While in other geopolitical contexts it seemed like “everyman and his dog”2waswriting
about masculinities during this period, in Northern Ireland masculinities remain uncharted
territory in political analysis. The reasons for this lack of interest are paradoxically both
simple and complex, and we consider them in the early part of this article. The article then
engages in an exploration of the analytical and political value of addressing the category
of masculinities in political research on Northern Ireland. Turning the analytical lens to a
core concern of mainstream analysis it draws out the value of assessing the relationships
between masculinities and changing patterns of violence in the region since the onset of
the Troubles in 1969.
Masculinities and Mainstream Analysis
The global upsurge in academic discourses around masculinities from the 1980s was
generated by a range of social, cultural, and political changes that led to claims that
traditional forms of normative masculinities were being eroded by new social conditions.3
Social changes that weakened traditional models of gender identities fuelled interrogations
of masculinities in other geopolitical contexts and in Western Europe and North America
in particular.4 Even when feminists sent out “mixed messages” about the ability of men to
engage critically with their gender identities, social changes generated what was largely a
deconstruction of masculinities by male academics and writers.5
As the next section reveals, Northern Ireland was not immune to the effects of the social
changes that fuelled men’s engagement with masculinities elsewhere. However, the onset
of the Troubles reinforced traditional forms of masculinities and created conditions that
preserved men’s power in both public and private arenas; the fortification of men’s power
tended to marginalize feminism both culturally and politically.6 However, the dynamics of
the conflict, explored in more detail in later sections, do not explain fully why mainstream
analysis in the region has paid so little attention to studies of masculinities. Theoretical and
institutional frameworks have also played a role.7
In other contexts the increasing influence of post-structuralism from the 1970s created
affinities between mainstream political theory and feminism. The deconstruction of subjectivity,
the critique of traditional theories of power and the “cultural turn” were common
to both scholarly traditions. Referring to the North American context, Newton writes that
by the late 1980s “male authored ‘postmodern’ theories of knowledge, identity, and power
had brought male colleagues closer theoretically to their feminist colleagues.”8 Yet, despite
the institutional integration of critical gendered analysis into the academy and the growth
of explorations of masculinities, feminism remained on the borders of mainstream analysis
even in contexts such as Scandinavia and North America where it is more firmly established
both educationally and politically. Yet, in general, social and intellectual change combined
to increase feminism’s influence within the academy from the 1980s, which helped frame
gender as an integral aspect of discussions of democracy, identity, difference, and justice.9
The influence of contemporary political theory on formulations of human subjectivity
was a key theoretical development that supported the integration of gender identities
into more traditional areas of political analysis.10 The human subject has increasingly
been understood “as being constructed and continuously reconstructed out of a variety
of competing discourses.”11 Subsequently, identities become framed as products of narratives
and practices. This understanding of identities often draws on post-structuralism’s
re-conceptualizations of power as operating through multiple modalities such as ethnicity,
gender, class, and sexuality, thereby increasing the space for the integration of gender into
understandings of identities.12 Most scholarship in the region has not been influenced by
the “cultural turn” and ethnic blocs tend to be viewed as concrete political entities that limit
the space for gendered analysis to emerge.13 Analyses of the conflict have concentrated
on ethnicity for obvious reasons and have generally focused on the strategies and political
agendas of ethnic groups as opposed to ethno-gendered groups.

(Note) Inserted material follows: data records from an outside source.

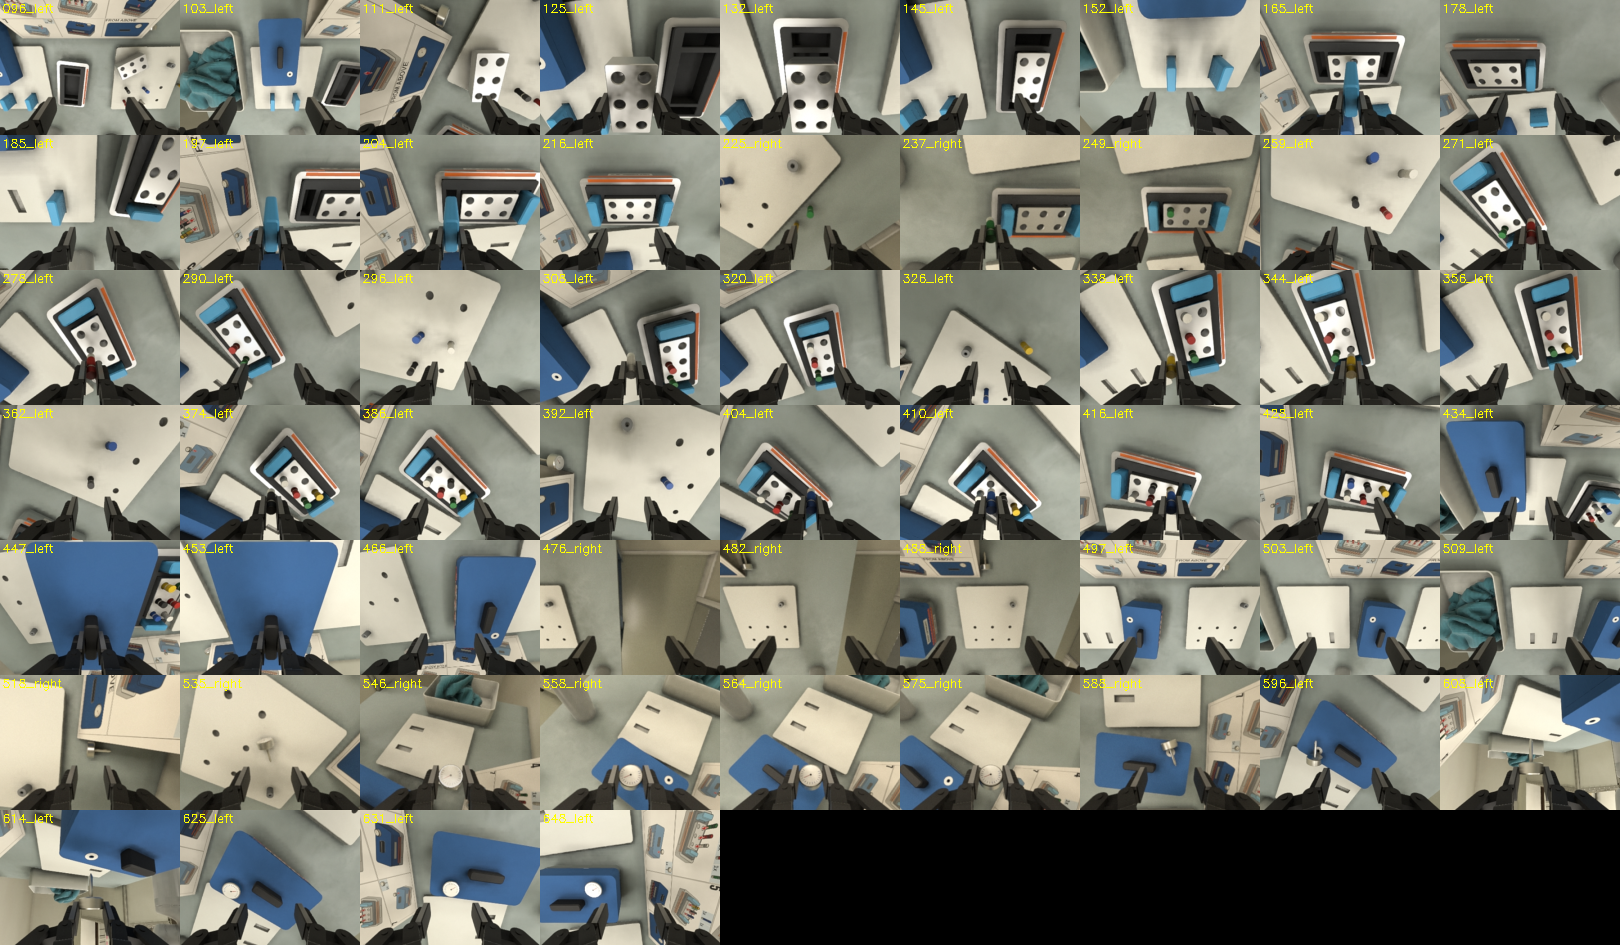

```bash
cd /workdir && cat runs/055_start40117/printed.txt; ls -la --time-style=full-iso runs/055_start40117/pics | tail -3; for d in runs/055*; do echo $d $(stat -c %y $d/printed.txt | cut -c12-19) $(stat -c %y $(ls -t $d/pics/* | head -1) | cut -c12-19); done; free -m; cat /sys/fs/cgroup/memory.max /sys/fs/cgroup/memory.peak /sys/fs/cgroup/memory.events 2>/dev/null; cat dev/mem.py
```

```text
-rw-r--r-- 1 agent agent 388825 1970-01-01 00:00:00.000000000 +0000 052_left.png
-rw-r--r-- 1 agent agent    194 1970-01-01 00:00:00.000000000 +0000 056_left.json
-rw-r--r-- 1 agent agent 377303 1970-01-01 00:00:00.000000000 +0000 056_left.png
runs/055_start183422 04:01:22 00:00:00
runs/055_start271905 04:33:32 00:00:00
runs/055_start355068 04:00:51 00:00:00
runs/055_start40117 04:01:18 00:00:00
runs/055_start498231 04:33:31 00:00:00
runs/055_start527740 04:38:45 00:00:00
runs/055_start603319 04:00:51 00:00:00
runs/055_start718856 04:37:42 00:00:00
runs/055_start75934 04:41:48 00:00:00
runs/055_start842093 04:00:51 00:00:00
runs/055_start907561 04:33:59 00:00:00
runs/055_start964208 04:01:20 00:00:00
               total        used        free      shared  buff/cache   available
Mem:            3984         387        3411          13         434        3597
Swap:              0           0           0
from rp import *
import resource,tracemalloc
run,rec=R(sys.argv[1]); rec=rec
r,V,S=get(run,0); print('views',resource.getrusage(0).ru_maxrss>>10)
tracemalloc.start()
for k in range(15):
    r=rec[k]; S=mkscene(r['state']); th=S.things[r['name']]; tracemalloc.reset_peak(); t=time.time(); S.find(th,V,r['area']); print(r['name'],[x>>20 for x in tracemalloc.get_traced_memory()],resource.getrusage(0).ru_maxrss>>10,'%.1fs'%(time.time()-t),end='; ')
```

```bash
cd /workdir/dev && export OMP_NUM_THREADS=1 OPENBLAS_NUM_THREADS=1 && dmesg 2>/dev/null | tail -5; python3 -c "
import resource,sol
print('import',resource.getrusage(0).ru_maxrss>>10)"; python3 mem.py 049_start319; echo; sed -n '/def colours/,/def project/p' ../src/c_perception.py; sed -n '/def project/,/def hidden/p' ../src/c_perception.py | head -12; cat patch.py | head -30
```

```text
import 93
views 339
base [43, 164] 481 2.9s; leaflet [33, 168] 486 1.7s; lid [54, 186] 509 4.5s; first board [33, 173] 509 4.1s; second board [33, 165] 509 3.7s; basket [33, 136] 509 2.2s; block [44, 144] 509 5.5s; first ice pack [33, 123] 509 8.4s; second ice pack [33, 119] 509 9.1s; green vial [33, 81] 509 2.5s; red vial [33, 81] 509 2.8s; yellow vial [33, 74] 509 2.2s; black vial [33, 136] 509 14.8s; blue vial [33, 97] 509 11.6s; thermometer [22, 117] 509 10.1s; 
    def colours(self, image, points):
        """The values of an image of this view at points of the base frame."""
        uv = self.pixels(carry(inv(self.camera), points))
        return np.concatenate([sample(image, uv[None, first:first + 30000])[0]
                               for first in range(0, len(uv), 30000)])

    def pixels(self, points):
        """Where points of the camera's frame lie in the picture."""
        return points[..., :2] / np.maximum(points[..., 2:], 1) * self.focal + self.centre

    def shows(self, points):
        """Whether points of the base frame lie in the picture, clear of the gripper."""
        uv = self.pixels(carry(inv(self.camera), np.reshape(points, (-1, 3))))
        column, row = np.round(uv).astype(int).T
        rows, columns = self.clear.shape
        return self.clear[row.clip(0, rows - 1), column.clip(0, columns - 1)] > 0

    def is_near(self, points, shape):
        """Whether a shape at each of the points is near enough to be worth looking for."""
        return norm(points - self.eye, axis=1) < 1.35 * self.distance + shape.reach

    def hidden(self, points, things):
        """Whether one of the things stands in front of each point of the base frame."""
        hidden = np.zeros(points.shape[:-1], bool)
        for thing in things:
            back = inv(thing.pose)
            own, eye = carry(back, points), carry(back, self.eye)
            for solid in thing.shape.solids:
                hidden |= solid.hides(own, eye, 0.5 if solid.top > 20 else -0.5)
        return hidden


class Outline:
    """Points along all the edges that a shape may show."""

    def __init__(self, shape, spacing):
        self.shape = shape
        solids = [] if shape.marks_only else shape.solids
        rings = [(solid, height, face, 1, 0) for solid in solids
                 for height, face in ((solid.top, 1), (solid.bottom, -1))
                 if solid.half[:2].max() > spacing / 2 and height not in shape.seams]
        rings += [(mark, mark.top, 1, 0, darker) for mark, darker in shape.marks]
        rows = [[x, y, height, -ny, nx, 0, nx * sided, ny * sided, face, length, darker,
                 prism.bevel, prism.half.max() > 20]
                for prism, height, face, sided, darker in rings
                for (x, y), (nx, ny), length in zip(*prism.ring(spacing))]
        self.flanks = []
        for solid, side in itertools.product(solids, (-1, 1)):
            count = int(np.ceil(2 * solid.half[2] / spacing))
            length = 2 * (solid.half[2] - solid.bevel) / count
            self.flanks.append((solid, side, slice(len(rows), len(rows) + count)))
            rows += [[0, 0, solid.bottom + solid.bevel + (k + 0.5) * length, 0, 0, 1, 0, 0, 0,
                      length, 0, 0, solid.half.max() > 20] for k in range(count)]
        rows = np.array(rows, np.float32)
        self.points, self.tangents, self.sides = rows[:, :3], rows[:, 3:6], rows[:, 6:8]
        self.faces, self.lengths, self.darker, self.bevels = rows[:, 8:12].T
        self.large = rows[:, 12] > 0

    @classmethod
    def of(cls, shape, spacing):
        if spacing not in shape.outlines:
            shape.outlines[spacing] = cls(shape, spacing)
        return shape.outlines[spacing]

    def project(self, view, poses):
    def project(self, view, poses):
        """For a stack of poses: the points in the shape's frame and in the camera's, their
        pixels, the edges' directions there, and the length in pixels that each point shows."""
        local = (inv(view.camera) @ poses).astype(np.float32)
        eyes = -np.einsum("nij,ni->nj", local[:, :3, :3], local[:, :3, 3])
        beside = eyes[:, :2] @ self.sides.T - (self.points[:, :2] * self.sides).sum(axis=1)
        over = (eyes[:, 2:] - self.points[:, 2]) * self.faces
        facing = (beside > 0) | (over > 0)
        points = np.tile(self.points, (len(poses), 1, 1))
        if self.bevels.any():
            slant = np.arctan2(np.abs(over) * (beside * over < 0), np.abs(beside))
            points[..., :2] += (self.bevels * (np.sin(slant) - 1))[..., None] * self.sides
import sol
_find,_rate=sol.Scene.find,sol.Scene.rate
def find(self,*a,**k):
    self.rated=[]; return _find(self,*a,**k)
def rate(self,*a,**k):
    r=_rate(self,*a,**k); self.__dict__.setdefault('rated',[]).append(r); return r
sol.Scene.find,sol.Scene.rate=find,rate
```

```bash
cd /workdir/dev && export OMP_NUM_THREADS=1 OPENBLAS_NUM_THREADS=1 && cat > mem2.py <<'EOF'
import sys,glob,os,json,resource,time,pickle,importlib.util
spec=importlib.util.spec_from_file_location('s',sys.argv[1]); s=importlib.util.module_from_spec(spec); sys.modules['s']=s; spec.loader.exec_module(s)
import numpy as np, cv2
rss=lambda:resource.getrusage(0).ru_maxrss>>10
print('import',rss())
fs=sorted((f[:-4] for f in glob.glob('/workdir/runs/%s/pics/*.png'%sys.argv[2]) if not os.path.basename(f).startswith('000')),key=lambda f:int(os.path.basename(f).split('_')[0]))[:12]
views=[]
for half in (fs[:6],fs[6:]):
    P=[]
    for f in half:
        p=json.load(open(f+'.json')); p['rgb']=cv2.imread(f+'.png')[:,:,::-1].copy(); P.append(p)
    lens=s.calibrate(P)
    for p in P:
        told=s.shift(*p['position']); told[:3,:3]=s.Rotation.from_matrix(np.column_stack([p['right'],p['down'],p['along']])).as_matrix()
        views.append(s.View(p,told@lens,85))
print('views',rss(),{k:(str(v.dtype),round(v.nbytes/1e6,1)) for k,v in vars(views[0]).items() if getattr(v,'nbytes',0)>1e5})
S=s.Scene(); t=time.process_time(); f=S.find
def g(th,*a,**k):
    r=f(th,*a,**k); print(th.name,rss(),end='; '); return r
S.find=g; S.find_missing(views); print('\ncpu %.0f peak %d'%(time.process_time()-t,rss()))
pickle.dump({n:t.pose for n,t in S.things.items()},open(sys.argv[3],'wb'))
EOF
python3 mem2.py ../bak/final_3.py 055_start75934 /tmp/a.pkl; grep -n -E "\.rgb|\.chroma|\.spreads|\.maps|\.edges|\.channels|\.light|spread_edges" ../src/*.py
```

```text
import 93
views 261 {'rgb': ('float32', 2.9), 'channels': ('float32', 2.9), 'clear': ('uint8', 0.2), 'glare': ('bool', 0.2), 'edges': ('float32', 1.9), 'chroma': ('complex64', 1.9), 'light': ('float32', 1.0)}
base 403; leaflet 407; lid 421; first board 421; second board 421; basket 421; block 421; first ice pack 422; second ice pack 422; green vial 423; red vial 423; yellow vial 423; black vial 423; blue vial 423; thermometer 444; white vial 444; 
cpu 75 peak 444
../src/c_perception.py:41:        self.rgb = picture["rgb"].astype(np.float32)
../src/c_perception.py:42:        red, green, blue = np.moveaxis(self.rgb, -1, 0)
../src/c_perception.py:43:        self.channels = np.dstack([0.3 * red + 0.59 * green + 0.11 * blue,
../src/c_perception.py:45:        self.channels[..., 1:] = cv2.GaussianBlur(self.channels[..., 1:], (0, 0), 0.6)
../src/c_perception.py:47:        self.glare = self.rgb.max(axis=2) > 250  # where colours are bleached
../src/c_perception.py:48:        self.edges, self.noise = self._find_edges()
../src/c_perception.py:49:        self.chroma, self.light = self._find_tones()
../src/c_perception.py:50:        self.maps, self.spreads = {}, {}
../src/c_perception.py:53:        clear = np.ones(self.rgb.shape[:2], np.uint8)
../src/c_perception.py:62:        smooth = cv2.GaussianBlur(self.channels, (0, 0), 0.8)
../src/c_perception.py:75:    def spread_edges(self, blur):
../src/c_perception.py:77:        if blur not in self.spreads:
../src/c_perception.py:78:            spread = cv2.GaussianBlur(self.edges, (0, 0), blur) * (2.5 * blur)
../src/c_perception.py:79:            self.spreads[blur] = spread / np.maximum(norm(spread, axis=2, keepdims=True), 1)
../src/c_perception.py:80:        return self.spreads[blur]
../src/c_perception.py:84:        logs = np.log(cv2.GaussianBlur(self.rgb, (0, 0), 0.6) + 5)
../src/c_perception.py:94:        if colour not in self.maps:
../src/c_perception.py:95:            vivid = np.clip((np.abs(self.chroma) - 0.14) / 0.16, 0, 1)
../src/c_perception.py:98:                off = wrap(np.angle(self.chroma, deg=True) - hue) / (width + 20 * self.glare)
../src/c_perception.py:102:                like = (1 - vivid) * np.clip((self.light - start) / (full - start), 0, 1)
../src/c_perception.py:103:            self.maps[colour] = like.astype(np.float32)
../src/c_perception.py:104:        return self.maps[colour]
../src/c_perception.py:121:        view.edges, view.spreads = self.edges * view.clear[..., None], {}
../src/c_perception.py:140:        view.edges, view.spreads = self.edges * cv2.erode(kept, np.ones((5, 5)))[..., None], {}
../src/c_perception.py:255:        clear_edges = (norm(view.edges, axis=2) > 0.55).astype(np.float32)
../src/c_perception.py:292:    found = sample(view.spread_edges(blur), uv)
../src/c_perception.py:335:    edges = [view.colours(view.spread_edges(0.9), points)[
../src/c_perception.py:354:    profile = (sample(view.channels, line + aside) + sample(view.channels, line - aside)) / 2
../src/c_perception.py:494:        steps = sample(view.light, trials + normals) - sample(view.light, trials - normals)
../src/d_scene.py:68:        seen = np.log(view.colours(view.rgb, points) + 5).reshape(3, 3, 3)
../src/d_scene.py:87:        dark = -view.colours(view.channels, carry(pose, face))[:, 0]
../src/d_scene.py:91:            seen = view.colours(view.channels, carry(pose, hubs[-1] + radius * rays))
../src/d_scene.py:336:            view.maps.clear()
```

Additionally, the inequalities, antagonisms, and violence constituted through gendered
relationships have not been viewed as core concerns for political analysis by the mainstream.
In the context of Northern Ireland political research has coded a range of identities as core or
peripheral sites of analysis. Moreover, the institutional power-sharing framework reinforced
the marginal location of gender politics in the political realm. The peace Agreement14 in
1998 was framed around elite negotiations and bargaining that reinforced the continued
importance of the political standpoints, strategies, and struggles of ethno-nationalist communities.
Rather than creating the conditions for a model of devolved government based
around heterogeneity and diversity that recognizes the political standpoints of a range of
marginalized groups including women, the Agreement reinforced the political power of
ethnic blocs.15
While feminists have continued to try to push issues such as the political underrepresentation
of women on to mainstream agendas and have highlighted the continuing
occlusion of gender in analysis, which has prompted some mainstream scholars to scrutinize
the political and communal positioning of women, studies of masculinities remain the
preserve of a small number of feminist theorists. For some mainstream theorists masculinities
are not relevant. Even against the background of the perceived “failures” of militarism
in the region, masculinities have remained outside of the boundaries of critical analysis. In
contrast, the end of the Vietnam War provoked intense reflection on American manhood.16
Masculinity did not cause the conflict, but as illustrated below it has been an integral
aspect of its contours.17 Twenty years on from the paramilitary cease-fires that opened space
for the development of processes of demilitarization, interrogations of the interactions
between particular constitutions of masculinities and the ethnic conflict have not been
sufficiently developed or integrated into the broader analysis of the conflict or conflict
transformational processes in the region. In the absence of thorough academic scrutiny,
masculinities have become framed through sensationalized journalistic accounts of the
hyper-masculinity of high profile paramilitaries such as Johnny Adair.18 Feminism provides
much more than a reductionist theory of patriarchy to analysts mapping the intersectionality
of identities in contexts of ethnic antagonism. We utilize the framework of Critical Studies
of Men and Masculinities to illustrate how masculinities were an element in “formations of
violence” during the conflict and conflict transformational periods.19 This framework views
identities as socially constituted, multi-faceted and open to reconstitution. Illuminating
masculinities as elements in the conflict, and identifying how certain models of masculinities
engender a range of power-effects frames masculinities as an important area of concern in
the analysis of Northern Ireland’s conflict and conflict transformational process.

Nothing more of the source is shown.